Saturday, December 22, 2007

Vacation starts today

I will be on vacation for the next three weeks, so I don't know how much I will be able to write. Dad arrives tonight at 7, and then we are off for a few weeks of travel. First up is Christmas in Zambia. we are going back to the Kapani Lodge, which so spoiled us last year. Then we will spend a couple nights in Cape Maclear on Lake Malawi, and Zomba. On January 2, we are flying to Cape Town, where we will be spending three nights in the city, then a few days out in the Winelands. I'm very much looking forward to the restaurants in Cape Town. Seeing penguins would be pretty cool, too.

Jorge had an interesting week. As I've mentioned here before, the Malawi authorities seem to have it in for the poor guy. So on Thursday he got a ticket for "failure to display" our insurance information. We had the insurance info, no problem. But it was the first day of the new policy, and we hadn't gotten around to sticking the card in the window. He was in a bit of disbelief that this was even a legitimate crime, so he went to the police station near our house and asked. "Oh yeah - failure to display. That's bad," the secretary tells him. "So what's the fine?" Jorge asked. "It depends. Could be little. Could be big for azungu." You have to love the transparency and fairness of the Malawian justice system, right?
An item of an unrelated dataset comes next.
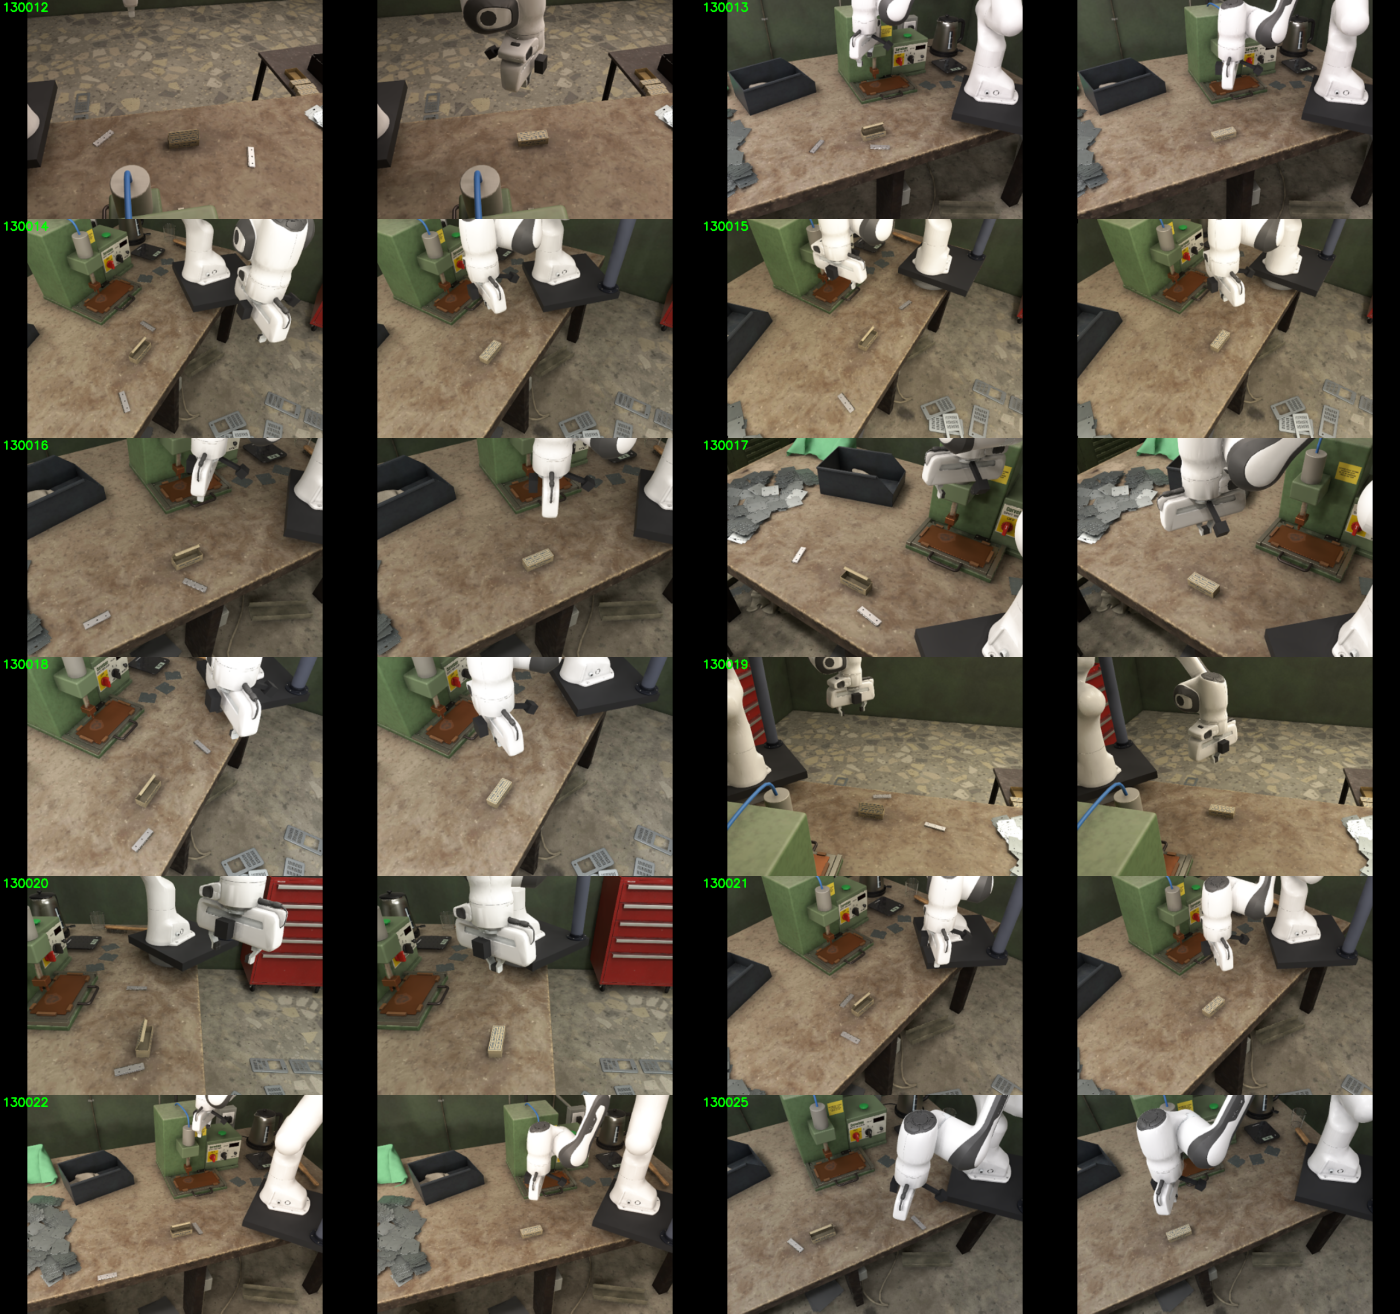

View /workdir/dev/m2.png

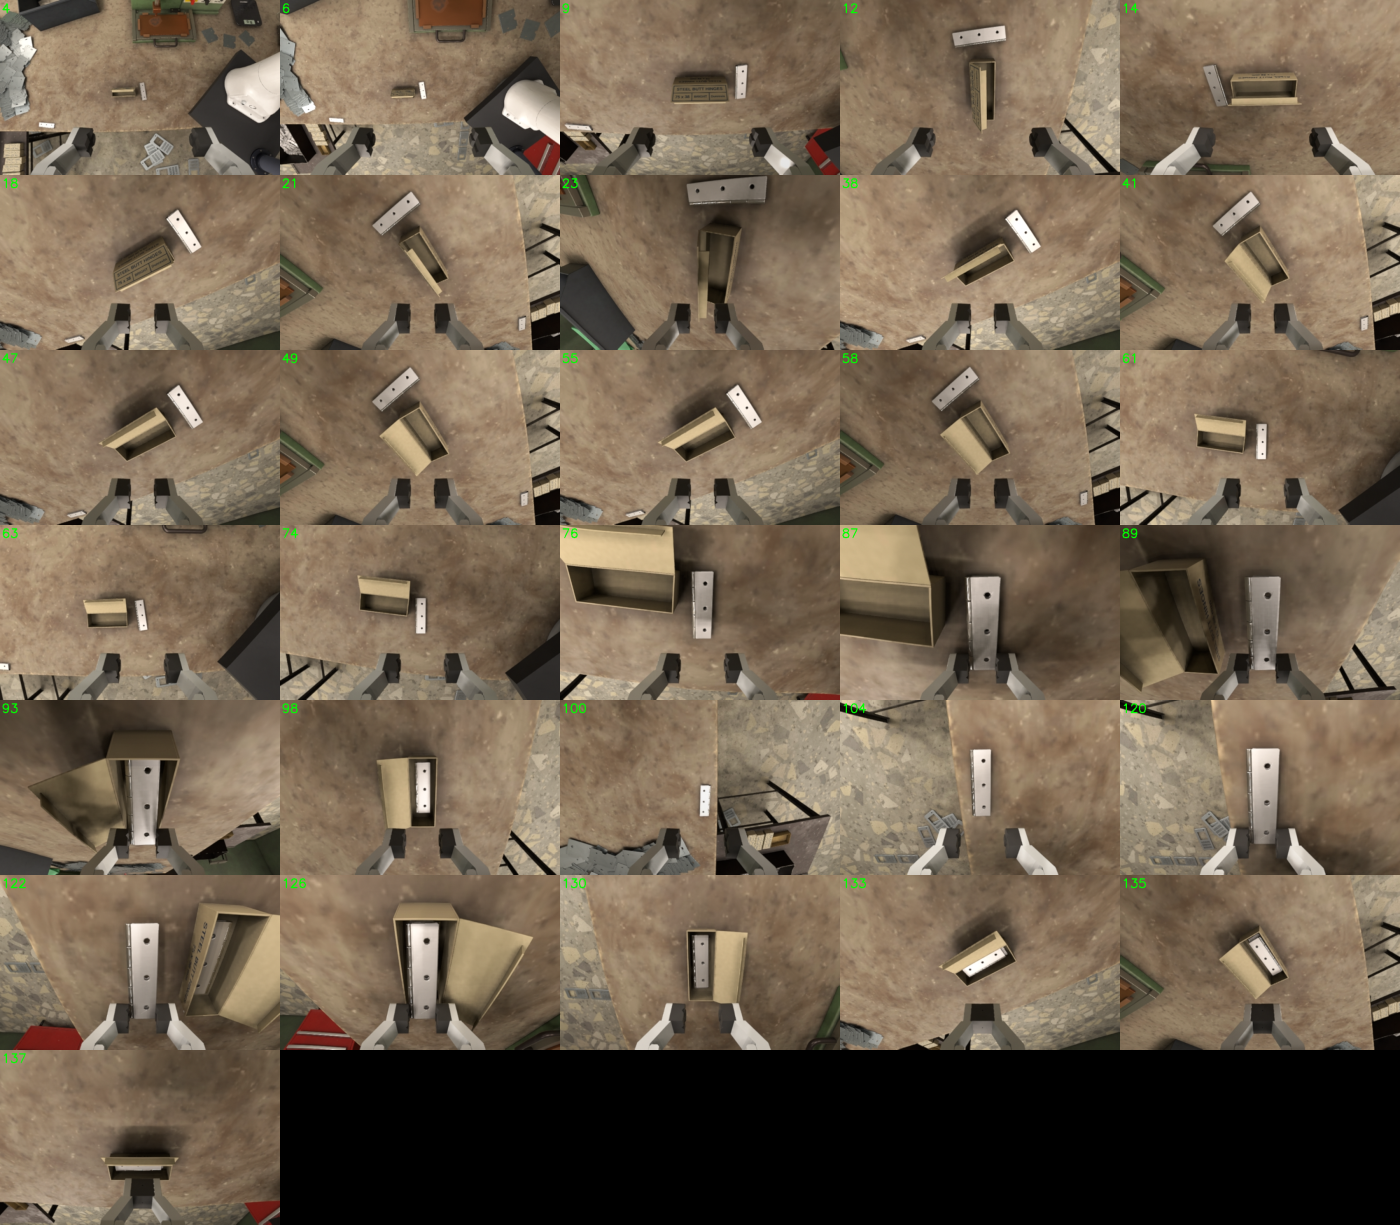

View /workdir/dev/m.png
So yesterday Jorge headed back to court. He sat there for three hours, during which time the judge managed to see one case. There were two men, and one had panga-knifed the other in a fight. They were both charged with assault and made to pay a 500MK fine (about 3 dollars). Then the judge and all his staff went on a long donut break, rewarding themselves for the difficult work they had just done.

Finally, Jorge talked the judge into hearing his case. Although we worried that he would get a huge azungu fine, instead he was charged 1,000MK. Twice as much as the man who had KNIFED someone had to pay.

Having done his civic duty and complied with the law, Jorge asked for his driver's license, which had been confiscated by the arresting officer. "Sorry," he was told, "the woman with your license went home already. It's raining," as if this is all the reason in the world one would need to skive off work. "You can go pick her up, though" At this point, Jorge was, well, let's just say he was not in a good humor about the situation. He told them no, he would not give the woman a ride, and she could come to her job to give him his license. For this outrageous act of defiance, Jorge was cursed by the woman. "You Muslims! You people come to this country and think you can do whatever you want." She called down the evil curse of Nkhoma, or something like that, along with a few bible quotes for good measure. Although Jorge helpfully explained that he is in fact Roman Catholic, this did not seem to help.

Well, let's hope the curse was retroactive, and that his 5 hours in court counts as time already served. Heaven knows we don't need our usual vacation drama while my poor dad is visiting.

Thursday, December 13, 2007

Fighting for their rights

The minibus drivers are on strike today. They are T.O.ed, man, let me tell you. Why? Because the government has passed a law stating that the drivers may only squeeze four people into each row, for a maximum of some 16 passengers.

Now keep in mind that the minibuses of which I speak are typically the same size as your average family minivan, only much, much older. So 16 passengers may seem reasonable. However, if you've ever been in a minibus, you'll know that the driver wants to pack as many paying customers in as possible, and 24 people in a van is not out of the ordinary. (Many of those people haven't bathed in a good while, either, since few people have piped water in their homes). leading to a rather unsafe and unhygeinic commute.

It's strange to go out on the road and see no dingy white vans careening dangerously around corners, or stopping suddenly in the middle of the road to drop off a passenger. Our staff were all late to the office this morning, as the competition for a ride is fierce. Big flat-bed trucks are taking advantage of the opportunity for some quick cash and have taken up the public transport mantle for now, so that is how most of our staff got to work today - looking slightly wind-blown and wide-eyed.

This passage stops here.